Boggs and Funk shopped at Walmart, Target, Meds-2-Go Express and Rite Aid stores from Charleston to Huntington, records show. They bought Sudafed 12 Hour, Allegra D, Sunmark and Health Mart brands — nasal decongestants containing pseudoephedrine, the main ingredient in meth.

And then they checked into Room 217 at the Economy Inn in Nitro.

On Nov. 21, Nitro police, acting on an anonymous tip, conducted a “knock and talk” at Room 217.

Inside, they found Boggs and Funk, along with an 18-month-old boy.

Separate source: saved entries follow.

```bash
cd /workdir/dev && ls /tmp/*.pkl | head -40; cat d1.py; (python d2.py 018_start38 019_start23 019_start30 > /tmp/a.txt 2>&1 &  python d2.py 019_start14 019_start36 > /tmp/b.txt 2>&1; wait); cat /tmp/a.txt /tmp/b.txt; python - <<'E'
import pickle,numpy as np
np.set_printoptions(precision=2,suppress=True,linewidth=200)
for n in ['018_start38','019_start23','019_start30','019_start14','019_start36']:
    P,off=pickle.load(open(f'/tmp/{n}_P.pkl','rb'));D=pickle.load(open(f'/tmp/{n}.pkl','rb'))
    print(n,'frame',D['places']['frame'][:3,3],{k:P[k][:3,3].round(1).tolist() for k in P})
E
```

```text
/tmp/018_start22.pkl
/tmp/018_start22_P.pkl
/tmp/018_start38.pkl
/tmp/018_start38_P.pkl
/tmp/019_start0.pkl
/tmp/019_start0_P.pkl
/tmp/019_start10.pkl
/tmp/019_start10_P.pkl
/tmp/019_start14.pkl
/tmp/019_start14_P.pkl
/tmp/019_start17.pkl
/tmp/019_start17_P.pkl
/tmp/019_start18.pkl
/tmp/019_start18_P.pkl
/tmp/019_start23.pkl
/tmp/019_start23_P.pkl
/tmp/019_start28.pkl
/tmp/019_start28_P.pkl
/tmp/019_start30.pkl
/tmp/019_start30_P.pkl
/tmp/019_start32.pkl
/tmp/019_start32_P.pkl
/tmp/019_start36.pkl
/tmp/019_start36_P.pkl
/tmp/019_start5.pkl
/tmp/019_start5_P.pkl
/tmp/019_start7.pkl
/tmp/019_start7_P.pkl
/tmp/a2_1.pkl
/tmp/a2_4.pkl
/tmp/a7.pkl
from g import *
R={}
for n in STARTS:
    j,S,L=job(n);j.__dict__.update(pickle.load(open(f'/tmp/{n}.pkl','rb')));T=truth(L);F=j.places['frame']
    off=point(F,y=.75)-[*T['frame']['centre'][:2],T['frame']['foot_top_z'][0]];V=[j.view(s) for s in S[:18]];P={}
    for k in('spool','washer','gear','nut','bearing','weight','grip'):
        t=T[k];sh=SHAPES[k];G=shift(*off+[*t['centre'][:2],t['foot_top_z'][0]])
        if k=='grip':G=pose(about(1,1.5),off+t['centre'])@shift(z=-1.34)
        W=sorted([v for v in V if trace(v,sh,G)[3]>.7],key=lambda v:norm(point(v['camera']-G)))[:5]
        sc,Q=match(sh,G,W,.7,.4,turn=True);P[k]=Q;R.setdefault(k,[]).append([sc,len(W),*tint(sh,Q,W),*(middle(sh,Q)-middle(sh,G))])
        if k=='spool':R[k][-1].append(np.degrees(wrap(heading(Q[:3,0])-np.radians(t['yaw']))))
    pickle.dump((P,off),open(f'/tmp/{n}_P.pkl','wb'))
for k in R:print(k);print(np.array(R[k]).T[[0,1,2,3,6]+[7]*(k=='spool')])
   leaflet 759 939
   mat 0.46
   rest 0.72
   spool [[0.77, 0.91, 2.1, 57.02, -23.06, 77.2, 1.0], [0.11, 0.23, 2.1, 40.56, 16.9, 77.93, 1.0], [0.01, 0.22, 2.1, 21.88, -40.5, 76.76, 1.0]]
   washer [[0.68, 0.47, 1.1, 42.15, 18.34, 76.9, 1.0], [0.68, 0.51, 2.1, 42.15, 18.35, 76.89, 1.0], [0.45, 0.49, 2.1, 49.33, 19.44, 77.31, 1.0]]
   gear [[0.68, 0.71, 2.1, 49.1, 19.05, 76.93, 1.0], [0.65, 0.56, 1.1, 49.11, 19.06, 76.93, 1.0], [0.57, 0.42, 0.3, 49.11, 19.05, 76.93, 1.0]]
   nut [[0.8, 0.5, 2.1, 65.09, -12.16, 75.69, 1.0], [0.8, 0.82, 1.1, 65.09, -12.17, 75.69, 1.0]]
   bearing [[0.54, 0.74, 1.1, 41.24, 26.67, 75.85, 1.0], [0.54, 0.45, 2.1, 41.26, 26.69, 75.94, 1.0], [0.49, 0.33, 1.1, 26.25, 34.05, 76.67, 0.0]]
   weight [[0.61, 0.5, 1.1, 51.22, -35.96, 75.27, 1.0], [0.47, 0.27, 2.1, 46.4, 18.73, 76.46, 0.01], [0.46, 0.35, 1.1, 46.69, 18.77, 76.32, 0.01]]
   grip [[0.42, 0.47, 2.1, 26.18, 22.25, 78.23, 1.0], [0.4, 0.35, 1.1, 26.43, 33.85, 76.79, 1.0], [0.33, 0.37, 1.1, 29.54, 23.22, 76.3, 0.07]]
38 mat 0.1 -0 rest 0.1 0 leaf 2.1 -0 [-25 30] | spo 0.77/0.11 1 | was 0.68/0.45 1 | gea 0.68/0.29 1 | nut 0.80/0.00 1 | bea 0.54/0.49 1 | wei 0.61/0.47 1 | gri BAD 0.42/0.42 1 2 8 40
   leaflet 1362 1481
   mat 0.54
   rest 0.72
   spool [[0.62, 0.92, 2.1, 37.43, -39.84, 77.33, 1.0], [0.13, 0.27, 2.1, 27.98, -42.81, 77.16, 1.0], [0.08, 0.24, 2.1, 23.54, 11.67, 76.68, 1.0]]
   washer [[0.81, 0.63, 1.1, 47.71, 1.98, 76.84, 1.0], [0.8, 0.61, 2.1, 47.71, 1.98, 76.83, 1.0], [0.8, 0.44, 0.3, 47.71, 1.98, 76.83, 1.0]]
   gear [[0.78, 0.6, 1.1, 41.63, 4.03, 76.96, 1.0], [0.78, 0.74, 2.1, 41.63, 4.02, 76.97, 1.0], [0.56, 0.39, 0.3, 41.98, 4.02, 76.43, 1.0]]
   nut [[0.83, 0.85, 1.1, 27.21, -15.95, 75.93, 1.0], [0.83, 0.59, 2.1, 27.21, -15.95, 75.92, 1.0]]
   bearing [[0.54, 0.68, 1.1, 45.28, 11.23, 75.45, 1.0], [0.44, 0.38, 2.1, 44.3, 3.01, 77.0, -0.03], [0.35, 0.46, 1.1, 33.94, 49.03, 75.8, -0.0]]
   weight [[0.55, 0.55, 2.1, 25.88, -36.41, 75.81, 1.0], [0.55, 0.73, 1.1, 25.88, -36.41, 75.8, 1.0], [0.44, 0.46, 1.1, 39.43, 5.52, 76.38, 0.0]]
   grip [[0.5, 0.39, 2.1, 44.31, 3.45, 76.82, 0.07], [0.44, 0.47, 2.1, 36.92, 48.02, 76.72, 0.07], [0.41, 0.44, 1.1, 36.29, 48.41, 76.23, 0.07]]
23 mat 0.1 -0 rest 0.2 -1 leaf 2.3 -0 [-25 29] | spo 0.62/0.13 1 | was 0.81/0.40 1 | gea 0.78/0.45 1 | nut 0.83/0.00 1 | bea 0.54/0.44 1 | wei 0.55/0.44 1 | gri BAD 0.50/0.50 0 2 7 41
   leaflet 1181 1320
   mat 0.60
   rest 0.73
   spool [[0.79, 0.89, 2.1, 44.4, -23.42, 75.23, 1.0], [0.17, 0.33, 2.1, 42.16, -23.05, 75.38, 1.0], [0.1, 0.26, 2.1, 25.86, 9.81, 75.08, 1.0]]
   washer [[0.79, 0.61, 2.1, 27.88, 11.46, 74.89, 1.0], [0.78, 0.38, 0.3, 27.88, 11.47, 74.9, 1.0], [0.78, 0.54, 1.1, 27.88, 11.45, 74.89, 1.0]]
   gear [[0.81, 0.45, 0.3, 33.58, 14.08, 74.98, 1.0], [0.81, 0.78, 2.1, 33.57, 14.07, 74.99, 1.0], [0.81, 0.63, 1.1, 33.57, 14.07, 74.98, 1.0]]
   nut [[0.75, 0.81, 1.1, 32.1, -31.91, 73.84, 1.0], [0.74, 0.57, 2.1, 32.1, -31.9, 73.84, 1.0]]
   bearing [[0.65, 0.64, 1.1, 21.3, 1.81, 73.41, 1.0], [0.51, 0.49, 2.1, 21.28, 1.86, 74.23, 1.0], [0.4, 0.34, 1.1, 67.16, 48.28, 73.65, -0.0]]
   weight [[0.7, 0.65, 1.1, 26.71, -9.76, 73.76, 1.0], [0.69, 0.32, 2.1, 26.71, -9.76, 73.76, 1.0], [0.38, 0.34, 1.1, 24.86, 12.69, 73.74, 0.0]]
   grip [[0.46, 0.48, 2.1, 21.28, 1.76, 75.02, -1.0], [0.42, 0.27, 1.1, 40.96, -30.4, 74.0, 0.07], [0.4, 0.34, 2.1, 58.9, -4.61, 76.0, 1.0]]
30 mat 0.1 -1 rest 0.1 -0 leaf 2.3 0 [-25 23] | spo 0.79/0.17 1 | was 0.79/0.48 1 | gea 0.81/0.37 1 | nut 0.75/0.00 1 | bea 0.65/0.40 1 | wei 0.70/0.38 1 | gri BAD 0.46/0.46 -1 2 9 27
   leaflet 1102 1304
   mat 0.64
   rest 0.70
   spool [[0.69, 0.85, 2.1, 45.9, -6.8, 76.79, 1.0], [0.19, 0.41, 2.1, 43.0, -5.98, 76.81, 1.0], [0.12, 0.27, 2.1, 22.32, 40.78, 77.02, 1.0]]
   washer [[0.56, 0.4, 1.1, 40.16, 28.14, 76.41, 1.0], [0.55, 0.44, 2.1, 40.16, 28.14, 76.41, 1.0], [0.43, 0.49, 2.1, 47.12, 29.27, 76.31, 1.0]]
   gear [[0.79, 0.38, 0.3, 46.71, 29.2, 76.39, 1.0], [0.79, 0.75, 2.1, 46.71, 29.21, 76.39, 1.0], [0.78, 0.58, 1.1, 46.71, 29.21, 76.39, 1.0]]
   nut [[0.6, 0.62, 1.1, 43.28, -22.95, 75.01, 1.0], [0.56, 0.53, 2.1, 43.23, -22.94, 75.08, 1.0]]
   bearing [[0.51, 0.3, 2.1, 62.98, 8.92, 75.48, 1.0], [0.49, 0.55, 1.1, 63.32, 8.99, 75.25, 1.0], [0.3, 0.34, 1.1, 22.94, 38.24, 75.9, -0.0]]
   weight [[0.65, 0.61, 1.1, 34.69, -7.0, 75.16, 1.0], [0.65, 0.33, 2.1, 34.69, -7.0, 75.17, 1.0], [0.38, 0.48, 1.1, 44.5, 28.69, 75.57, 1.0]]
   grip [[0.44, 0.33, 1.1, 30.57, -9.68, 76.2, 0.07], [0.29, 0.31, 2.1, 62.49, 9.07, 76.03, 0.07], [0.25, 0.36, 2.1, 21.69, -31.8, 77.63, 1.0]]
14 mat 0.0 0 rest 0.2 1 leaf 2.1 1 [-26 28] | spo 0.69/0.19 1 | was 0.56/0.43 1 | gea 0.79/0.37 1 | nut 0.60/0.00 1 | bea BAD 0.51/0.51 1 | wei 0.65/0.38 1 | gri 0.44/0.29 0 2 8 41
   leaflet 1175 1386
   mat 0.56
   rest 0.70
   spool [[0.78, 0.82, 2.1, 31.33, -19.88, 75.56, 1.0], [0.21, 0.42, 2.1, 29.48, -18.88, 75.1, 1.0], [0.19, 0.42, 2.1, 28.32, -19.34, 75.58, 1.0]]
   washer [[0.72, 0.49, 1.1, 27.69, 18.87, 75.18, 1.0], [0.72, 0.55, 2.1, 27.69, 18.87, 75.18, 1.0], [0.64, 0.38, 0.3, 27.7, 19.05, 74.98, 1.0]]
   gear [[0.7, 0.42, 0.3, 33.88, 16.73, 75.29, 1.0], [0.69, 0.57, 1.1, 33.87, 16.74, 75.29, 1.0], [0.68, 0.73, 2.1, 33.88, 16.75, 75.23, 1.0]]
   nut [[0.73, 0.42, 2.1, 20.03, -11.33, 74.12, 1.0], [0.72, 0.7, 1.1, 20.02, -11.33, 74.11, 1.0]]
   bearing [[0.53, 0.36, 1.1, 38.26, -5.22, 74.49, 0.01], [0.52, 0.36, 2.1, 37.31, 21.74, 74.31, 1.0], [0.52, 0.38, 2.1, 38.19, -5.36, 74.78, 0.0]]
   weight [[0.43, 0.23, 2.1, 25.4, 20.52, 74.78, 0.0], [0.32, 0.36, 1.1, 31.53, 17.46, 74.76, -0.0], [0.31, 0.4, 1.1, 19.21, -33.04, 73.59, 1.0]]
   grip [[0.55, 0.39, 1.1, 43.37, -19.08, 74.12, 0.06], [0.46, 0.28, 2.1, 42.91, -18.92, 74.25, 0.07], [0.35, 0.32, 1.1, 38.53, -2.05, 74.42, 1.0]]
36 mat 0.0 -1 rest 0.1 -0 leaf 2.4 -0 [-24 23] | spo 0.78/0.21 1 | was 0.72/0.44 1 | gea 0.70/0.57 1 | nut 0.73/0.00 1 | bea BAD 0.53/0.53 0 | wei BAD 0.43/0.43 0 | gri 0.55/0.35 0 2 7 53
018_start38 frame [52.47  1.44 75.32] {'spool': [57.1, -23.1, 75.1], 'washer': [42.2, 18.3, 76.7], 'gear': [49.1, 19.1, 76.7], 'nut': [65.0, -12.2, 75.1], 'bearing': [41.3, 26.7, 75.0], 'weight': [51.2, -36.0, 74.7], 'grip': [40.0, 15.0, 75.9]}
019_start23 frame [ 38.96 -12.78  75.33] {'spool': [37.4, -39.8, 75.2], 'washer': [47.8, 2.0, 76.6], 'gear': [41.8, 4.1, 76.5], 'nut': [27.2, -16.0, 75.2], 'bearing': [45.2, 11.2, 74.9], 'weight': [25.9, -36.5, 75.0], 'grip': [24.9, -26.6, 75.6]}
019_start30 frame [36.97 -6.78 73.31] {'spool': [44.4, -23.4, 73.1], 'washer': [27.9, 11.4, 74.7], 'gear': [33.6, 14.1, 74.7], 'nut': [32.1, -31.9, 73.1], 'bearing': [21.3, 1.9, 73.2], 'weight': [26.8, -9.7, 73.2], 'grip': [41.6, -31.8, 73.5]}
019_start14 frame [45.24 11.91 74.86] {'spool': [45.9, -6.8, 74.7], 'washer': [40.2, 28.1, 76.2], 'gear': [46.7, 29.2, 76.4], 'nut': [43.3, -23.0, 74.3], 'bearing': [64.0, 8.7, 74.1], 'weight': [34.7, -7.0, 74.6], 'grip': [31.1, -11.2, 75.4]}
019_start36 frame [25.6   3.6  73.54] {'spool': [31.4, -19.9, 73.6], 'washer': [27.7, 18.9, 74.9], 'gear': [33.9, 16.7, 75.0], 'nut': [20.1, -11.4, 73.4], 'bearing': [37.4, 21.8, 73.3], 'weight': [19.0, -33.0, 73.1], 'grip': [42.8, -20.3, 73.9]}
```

There were bugs everywhere. Officers found beakers, rubber tubing, scales, razor blades, bags of red phosphorous, syringes, sulfuric acid, coffee filters, bulk matches and empty blister packs of pseudoephedrine cold medicine tucked into a box of Kellogg’s Honey Smacks cereal.

Boggs and Funk were charged with attempting to operate a meth lab.

“They are getting [pseudoephedrine] wherever they can get it,” said Maj. David Richardson, a Nitro police officer. “They steal it, trade things for it, have other people they know buy it, whatever they need to do to get it.”

Across West Virginia, drugstores are selling cold medicines to criminals, helping fuel a massive increase in meth production this year, according to a Sunday Gazette-Mail investigation.

West Virginia law enforcement agencies have busted more than 500 meth labs since January — the most in state history.

As a result, West Virginia is suffering from an unprecedented wave of explosions, fires, burns, toxic poisonings and environmental destruction.